4 Ways To Deal With Her Ability To Moodily Stare Into Infinite Futures

You knew the new girl in your life was different, but you didn’t understand how deeply true that was until she began to gaze off into the distance, an angst-ridden look on her face, and then provide you with surprisingly accurate predictions about future events.

At first, this seemed like a real bonus: winning lottery numbers, stock prices, sports betting, seemingly infinite riches were finally within your grasp. Then you slowly started to realize that 99.9 percent of her predictions involved your relationship, her job, how shitty her friends treat her, and how unlikely it is that Taylor Swift will be able to maintain her tsunami of chart success in the face of an aging fan base, none of which are all that easy to monetize.

What are you going to do now? Check out these 5 ways to deal with her ability to moodily stare into infinite futures, and start learning how to cope, bro.

1. Construct A Quantum Singularity

One of the few places where you’re safe from the absolute gloomy certainty of your girlfriend’s portrait of your future together is within the completely unpredictable confines of a quantum singularity, so get cracking! All you’ll need is the sum of every available energy source in the universe, a team of renegade scientists, and an afternoon free from her constant nagging about the argument you’re about to have re: all that time you spend in the quantum singularity instead of watching Orange is the New Black with her on Netflix.

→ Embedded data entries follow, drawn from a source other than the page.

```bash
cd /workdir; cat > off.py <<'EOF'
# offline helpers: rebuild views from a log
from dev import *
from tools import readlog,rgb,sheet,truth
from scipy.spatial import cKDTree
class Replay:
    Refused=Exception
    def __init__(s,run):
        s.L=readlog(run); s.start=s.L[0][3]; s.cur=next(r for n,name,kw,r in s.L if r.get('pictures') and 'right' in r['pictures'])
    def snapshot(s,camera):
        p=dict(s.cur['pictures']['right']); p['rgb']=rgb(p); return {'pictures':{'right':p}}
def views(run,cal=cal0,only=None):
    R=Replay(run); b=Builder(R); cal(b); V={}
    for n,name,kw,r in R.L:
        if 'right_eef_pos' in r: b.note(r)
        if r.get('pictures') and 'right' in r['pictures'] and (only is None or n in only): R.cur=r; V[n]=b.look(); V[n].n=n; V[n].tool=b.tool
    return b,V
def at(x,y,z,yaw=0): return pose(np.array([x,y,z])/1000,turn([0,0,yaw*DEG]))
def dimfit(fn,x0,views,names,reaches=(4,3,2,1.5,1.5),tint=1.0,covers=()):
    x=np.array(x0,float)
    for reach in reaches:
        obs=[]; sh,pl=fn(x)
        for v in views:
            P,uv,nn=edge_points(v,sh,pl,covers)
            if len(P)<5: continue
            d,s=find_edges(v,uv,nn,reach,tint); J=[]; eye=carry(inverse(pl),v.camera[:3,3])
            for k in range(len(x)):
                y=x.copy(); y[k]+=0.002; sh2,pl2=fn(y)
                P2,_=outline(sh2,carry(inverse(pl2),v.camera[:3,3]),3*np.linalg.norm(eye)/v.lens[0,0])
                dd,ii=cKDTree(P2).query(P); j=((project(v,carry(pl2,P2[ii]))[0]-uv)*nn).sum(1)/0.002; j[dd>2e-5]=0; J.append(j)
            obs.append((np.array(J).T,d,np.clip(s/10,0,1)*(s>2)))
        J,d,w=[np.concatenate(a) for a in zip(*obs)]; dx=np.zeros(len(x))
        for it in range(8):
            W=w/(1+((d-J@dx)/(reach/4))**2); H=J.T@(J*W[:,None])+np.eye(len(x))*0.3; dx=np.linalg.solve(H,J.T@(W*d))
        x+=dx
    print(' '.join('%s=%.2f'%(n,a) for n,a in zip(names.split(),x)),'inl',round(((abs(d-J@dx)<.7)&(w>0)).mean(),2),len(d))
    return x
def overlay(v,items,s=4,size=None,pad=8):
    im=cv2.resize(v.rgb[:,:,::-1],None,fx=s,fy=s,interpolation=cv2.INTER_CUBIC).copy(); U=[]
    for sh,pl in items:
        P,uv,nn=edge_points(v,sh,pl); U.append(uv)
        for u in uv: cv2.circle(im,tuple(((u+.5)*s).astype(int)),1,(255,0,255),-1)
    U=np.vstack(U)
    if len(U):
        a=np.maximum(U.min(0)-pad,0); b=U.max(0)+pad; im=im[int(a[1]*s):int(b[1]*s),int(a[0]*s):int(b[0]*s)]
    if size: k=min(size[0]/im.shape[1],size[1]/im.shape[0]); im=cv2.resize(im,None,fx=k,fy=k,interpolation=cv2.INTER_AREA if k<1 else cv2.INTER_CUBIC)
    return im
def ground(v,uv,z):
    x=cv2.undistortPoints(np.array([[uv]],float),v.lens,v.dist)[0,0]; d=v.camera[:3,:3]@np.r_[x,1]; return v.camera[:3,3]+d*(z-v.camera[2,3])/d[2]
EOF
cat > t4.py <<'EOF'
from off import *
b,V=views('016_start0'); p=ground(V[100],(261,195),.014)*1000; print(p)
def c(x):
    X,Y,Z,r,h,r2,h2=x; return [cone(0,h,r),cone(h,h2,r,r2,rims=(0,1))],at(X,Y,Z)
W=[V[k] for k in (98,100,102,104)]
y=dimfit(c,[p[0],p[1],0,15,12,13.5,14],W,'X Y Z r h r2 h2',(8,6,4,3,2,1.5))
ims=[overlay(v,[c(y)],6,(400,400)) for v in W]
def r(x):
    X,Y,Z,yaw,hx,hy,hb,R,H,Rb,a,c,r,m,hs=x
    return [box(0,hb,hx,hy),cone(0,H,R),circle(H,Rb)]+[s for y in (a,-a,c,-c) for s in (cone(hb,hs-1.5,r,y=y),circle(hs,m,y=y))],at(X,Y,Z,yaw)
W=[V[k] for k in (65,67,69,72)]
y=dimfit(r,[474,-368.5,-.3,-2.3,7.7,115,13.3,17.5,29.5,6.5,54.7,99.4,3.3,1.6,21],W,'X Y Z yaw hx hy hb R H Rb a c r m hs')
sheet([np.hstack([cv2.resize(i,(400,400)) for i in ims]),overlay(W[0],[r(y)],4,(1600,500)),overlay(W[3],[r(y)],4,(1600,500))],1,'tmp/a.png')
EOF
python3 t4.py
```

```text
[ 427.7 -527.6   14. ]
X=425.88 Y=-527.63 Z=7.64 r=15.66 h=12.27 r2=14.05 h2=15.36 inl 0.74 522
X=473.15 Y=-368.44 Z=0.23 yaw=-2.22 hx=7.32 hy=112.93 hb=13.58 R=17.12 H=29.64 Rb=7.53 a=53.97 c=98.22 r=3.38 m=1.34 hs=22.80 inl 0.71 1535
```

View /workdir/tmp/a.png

2. Surround Her With Android Replicas Of Yourself

In a universe filled with infinite possibilities, given enough android versions of yours truly, every possible future could come true – thus, in theory, overwhelming her ability to predict the exact date and time you’ll fail to notice the new shoes she bought specifically to impress you.

3. Cast A Spell

If science doesn’t work, why not open up your trusty Dungeons and Dragons grimoire, or talk to one of those kids who works at Hot Topic who can also see into the future and ask them for some kind of talisman, protective spell, or magic mascara that will shield you from the endless sadness of her roaming third eye.

4. Ask Her How You Can Help Or Something

Put yourself out there, make a genuine connection with your partner, and see if you can help her wade through the never-ending visions, vibes, and horrors she sees stretching before the two of you immediately after making the decision to go to Ikea together.